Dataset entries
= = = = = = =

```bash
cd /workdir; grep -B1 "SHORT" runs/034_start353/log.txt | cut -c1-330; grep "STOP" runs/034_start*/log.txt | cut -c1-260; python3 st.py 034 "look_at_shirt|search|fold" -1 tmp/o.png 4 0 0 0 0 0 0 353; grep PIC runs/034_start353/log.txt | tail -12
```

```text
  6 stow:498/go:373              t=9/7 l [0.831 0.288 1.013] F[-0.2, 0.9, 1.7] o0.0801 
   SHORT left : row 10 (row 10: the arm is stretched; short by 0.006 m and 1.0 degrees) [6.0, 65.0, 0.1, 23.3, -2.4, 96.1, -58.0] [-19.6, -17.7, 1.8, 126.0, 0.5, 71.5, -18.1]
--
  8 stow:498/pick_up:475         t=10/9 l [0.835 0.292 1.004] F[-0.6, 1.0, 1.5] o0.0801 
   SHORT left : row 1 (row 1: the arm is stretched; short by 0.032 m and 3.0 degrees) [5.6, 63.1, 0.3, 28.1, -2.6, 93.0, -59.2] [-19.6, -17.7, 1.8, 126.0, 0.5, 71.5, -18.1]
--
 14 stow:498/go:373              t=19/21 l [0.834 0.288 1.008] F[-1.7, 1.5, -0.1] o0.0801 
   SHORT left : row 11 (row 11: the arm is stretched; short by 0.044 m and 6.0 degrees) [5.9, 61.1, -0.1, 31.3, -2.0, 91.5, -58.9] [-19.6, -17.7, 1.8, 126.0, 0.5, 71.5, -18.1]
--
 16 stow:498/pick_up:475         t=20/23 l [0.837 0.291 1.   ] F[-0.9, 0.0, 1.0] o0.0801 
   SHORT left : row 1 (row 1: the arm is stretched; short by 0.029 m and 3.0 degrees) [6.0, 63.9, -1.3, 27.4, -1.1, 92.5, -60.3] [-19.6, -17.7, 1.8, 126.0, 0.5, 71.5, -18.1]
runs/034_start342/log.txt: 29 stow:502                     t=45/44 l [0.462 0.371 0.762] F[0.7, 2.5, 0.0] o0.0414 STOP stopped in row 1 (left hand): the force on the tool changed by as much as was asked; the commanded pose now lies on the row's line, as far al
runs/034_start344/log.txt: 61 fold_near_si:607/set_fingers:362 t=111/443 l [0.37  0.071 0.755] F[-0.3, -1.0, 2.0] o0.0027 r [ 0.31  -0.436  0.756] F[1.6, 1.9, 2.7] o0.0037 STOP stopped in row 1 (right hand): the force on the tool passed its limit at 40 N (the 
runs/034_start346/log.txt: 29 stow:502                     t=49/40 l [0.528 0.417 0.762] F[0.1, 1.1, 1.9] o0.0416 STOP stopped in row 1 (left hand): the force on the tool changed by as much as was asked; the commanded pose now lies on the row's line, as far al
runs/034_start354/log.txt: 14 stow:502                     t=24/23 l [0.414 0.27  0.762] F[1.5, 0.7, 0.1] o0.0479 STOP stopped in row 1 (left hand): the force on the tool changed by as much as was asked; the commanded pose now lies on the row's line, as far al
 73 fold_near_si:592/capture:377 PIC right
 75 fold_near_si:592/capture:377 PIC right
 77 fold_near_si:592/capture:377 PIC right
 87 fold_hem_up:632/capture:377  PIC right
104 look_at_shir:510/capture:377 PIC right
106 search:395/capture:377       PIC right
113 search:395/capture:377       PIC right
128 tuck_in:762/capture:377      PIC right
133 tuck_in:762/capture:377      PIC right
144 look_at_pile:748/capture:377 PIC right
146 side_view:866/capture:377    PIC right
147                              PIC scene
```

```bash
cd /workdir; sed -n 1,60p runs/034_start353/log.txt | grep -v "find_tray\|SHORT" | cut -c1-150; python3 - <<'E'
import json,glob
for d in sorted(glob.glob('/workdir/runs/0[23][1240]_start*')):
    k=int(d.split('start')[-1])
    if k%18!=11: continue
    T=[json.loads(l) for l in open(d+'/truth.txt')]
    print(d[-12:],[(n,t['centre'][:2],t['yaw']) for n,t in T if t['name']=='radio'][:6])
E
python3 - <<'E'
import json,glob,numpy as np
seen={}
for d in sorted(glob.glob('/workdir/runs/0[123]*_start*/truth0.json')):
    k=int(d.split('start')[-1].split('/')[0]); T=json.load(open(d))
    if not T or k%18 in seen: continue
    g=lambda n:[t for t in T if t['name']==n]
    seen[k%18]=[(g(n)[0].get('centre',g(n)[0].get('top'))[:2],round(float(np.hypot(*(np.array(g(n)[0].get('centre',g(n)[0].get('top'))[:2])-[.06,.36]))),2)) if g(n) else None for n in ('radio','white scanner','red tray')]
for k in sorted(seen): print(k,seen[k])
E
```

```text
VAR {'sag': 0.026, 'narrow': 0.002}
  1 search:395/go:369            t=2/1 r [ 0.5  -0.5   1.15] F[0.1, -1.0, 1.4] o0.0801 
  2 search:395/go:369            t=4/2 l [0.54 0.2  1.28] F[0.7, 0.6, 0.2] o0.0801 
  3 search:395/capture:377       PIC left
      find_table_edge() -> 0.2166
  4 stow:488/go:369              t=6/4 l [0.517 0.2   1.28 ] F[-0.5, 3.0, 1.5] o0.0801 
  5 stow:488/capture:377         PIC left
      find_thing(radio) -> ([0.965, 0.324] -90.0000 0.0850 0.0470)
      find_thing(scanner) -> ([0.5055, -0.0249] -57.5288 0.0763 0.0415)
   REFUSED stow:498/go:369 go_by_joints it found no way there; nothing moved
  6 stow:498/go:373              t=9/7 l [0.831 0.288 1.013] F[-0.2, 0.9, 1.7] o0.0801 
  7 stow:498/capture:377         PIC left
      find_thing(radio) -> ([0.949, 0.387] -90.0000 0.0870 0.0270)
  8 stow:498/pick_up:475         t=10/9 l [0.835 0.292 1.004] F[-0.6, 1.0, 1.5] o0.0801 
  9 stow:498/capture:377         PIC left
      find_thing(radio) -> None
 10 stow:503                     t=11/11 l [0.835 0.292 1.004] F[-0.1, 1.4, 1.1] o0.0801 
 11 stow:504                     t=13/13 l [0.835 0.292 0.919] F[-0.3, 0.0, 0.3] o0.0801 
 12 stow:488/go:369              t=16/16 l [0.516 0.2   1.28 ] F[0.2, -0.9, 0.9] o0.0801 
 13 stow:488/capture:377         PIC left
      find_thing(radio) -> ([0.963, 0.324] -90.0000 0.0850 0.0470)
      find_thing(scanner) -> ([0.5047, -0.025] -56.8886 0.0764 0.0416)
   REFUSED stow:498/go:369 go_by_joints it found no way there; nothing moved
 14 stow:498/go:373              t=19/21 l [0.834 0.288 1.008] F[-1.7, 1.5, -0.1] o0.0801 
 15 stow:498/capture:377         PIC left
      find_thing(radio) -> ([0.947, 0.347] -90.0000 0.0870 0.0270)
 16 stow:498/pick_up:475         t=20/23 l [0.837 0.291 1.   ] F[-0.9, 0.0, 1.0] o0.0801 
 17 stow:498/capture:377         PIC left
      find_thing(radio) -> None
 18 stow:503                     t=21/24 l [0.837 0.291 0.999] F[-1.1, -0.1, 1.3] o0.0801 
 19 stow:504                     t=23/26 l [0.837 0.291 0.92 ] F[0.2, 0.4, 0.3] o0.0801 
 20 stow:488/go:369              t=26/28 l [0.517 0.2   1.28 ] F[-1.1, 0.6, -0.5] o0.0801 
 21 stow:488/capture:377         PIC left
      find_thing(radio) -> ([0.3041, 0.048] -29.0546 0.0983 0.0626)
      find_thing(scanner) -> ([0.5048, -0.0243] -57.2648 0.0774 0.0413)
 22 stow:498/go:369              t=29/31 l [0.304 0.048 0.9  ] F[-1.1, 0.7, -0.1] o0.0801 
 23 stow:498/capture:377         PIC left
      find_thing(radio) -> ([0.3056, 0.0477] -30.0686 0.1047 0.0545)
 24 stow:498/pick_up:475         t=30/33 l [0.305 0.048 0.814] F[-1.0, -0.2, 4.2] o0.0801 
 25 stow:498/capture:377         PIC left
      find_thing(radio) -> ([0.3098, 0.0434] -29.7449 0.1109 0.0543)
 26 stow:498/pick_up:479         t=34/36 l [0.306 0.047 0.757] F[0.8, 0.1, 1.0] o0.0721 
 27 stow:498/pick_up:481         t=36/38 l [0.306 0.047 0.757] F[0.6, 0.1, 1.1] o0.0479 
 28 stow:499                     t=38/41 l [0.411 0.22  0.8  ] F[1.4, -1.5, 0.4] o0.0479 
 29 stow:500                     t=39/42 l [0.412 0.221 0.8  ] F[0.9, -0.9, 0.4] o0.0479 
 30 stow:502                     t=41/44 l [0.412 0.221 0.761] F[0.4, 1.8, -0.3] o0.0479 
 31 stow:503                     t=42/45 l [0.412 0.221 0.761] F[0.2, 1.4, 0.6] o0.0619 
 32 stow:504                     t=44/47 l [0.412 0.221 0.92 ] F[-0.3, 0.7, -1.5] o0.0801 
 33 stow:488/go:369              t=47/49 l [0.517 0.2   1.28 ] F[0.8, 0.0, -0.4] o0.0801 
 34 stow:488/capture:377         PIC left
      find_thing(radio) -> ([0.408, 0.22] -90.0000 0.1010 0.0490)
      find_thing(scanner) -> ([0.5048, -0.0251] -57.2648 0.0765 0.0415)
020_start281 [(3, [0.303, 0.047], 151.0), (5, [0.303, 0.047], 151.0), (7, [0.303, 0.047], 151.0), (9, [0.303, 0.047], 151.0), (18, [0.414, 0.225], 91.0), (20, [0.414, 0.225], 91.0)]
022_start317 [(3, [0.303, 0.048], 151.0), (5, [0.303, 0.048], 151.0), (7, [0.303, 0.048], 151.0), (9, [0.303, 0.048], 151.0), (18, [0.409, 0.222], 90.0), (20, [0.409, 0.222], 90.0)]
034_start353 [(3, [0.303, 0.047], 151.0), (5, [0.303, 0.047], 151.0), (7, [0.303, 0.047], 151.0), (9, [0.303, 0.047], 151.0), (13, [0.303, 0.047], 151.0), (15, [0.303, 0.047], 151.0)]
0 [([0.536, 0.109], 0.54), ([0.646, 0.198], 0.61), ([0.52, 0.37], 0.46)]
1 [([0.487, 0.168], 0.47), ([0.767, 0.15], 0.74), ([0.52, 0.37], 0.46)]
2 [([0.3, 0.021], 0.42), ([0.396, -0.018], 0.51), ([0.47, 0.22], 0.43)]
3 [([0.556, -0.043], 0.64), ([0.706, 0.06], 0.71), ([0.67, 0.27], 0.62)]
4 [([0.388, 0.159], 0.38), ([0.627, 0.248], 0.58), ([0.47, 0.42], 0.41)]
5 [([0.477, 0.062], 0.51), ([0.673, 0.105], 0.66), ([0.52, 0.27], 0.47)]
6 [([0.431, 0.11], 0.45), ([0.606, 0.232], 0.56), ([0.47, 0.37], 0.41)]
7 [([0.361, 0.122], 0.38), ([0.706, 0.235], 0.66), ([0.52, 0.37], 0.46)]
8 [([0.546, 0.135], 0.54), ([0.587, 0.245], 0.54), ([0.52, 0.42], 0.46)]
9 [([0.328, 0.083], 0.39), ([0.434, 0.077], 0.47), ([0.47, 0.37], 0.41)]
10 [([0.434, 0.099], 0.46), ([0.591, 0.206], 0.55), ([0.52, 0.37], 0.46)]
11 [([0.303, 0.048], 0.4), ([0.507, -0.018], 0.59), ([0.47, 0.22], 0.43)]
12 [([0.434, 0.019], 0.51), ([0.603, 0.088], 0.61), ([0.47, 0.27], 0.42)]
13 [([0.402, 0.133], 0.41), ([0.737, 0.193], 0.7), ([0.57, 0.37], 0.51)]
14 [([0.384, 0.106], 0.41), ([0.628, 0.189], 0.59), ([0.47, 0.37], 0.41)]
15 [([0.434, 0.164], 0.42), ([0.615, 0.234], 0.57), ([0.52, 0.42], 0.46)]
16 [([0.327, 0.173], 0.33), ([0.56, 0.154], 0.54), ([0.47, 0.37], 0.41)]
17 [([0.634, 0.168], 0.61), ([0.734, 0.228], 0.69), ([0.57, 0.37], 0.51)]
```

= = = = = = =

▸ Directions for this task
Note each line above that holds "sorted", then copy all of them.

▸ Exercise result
for d in sorted(glob.glob('/workdir/runs/0[23][1240]_start*')):
for d in sorted(glob.glob('/workdir/runs/0[123]*_start*/truth0.json')):
for k in sorted(seen): print(k,seen[k])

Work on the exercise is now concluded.